Les dangers d'une filature...

Quelques jours avant, Parker se reposait sur une plage de Miami en compagnie d'une jolie blonde quand il a reçu un coup de téléphone de Joe Sheer qui avait obtenu son numéro par un certain Paulus. Sheer sollicitait Parker pour un casse, la spécialité de notre homme, qui accepta de se déplacer même s'il n'avait pas actuellement besoin d'argent mais parce qu'il commençait à s'ennuyer.
A Jersey City, Parker fait donc connaissance avec Edgars que lui présente Paulus. Même s'il est d'abord réticent à travailler avec un amateur, le fait que des complices comme Grofield et Wycza, des hommes en qui il a toute confiance, incite à réfléchir à un coup d'envergure. En effet, il s'agit de voler une ville entière de 2 600 habitants, Copper Canyon, où est exploitée une mine, avec sa banque, sa bijouterie et ses commerces, en coupant tous ses moyens de communication avec l'extérieur et en neutralisant son poste de police et sa caserne de pompiers.
Pour remplir cette mission, à la fois insensée et excitante, Parker rassemble une douzaine d'hommes et élabore un plan parfait.
Vraiment parfait ? Sauf que Parker a raison de ne pas aimer travailler avec des amateurs, qui ont toujours quelque chose à cacher...
Un gang aguerri...

*
Qui serait assez fou pour piller une ville entière ?

Avec les deux premières réussites étincelantes que furent The Hunter et The Outfit, Darwyn Cooke a prouvé qu'il avait parfaitement capté l'essence des aventures de Parker, le voleur implacable créé par Donald Westlake sous le pseudo de Richard Stark. L'intelligence de l'auteur de La Nouvelle Frontière a été à la fois de respecter la personnalité à la fois brutale et acéré de cet anti-héros, aussi expéditif avec ses ennemis que méticuleux pour effectuer ses braquages, ne craignant rien ni personne, et de retranscrire les hold-ups incroyablement audacieux en images, avec des trouvailles narratives et visuelles jubilatoires et bluffantes.

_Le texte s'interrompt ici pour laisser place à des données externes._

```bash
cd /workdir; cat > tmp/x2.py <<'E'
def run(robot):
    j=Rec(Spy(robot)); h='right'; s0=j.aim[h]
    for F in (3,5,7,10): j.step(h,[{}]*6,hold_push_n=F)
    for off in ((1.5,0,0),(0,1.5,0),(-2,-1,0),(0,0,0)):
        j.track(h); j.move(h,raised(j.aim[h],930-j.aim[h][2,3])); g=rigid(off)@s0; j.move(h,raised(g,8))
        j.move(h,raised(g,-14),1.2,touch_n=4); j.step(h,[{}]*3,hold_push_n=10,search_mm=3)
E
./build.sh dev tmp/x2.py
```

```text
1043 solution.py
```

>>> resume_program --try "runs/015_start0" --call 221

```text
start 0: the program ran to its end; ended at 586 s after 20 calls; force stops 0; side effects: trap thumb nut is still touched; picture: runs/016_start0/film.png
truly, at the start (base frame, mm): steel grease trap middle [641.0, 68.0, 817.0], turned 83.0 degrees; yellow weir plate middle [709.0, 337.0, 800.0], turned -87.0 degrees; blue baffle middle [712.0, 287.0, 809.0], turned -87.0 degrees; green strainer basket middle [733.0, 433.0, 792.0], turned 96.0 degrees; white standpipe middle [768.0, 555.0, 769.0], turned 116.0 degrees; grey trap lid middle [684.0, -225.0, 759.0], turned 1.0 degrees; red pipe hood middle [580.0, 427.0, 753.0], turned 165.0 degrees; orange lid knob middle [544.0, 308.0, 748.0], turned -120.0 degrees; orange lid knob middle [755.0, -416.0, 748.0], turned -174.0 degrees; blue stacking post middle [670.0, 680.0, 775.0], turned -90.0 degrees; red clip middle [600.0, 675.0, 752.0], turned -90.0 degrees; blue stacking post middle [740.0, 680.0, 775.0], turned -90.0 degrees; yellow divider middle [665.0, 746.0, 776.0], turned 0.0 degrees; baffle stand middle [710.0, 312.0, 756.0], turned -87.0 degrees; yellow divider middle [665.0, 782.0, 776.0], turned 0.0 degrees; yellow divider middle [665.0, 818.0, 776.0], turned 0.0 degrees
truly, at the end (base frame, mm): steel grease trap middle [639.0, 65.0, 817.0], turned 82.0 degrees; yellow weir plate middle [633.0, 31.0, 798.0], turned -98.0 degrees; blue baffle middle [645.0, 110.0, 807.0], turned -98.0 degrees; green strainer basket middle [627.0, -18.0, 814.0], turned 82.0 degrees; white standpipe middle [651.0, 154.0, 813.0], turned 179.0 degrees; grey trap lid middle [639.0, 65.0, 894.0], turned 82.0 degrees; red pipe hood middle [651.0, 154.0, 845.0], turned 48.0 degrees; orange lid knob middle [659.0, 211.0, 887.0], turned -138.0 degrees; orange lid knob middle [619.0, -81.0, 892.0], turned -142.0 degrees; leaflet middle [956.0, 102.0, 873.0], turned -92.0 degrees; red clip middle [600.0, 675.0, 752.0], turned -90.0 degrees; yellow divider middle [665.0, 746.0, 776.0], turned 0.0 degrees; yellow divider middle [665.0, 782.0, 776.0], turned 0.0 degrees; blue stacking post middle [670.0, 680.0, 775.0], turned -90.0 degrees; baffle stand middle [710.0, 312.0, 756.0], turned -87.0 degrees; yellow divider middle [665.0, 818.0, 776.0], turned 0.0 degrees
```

En choisissant The Score pour son troisième opus (d'une collection qui devrait en compter cinq plus un one-shot plus bref), Darwyn Cooke a résolument opté pour un matériau moins ambitieux, comme s'il refusait la surenchère dans la sophistication formelle, voulait revenir aux basiques, et faire apprécier le simple plaisir d'une histoire de gangsters face à un casse délirant. Autrement dit, Cooke a jeté son dévolu sur un roman dont l'intérêt est d'abord l'histoire plutôt que les personnages.

Cette décision pourra en décevoir certains, surtout après le feu d'artifices que fut The Outfit, avec ses astuces esthétiques et dramaturgiques. Mais il était aussi sans doute temps d'avancer et de creuser une autre piste, en montrant Parker à l'oeuvre, détaché de sa confrontation avec l'Organisation, ses cadres. En même temps, Cooke pouvait distribuer d'autres cartes, The Score fournissant une galerie de seconds rôles étoffant l'entourage de Parker - même s'il s'agit davantage de figurants, d'hommes de mains : comme par un mouvement de balancier, après avoir été présenté comme un franc-tireur face à un syndicat criminel tout puissant, cette histoire montre Parker comme chef de bande, à son tour comme le cadre d'une équipe, dirigeant une affaire, des associés. Le desperado est devenu un patron à son tour.

Mais il doit négocier un projet fou puisqu'en une nuit, sa fine équipe doit détrousser un patelin entier - projet qui plus est amené sur un plateau par un amateur dont on découvrira que les motivations ne sont pas que liés à l'argent.

Une opération menée avec une précision infaillible.

Ce qui sidère avec Cooke, et ce troisième tome, c'est finalement à quel point l'artiste et son personnage se ressemblent (presque) : comme Parker, celui qui signe ses dessins de son prénom, Darwyn, oeuvre avec un professionnalisme et une efficacité sans faille.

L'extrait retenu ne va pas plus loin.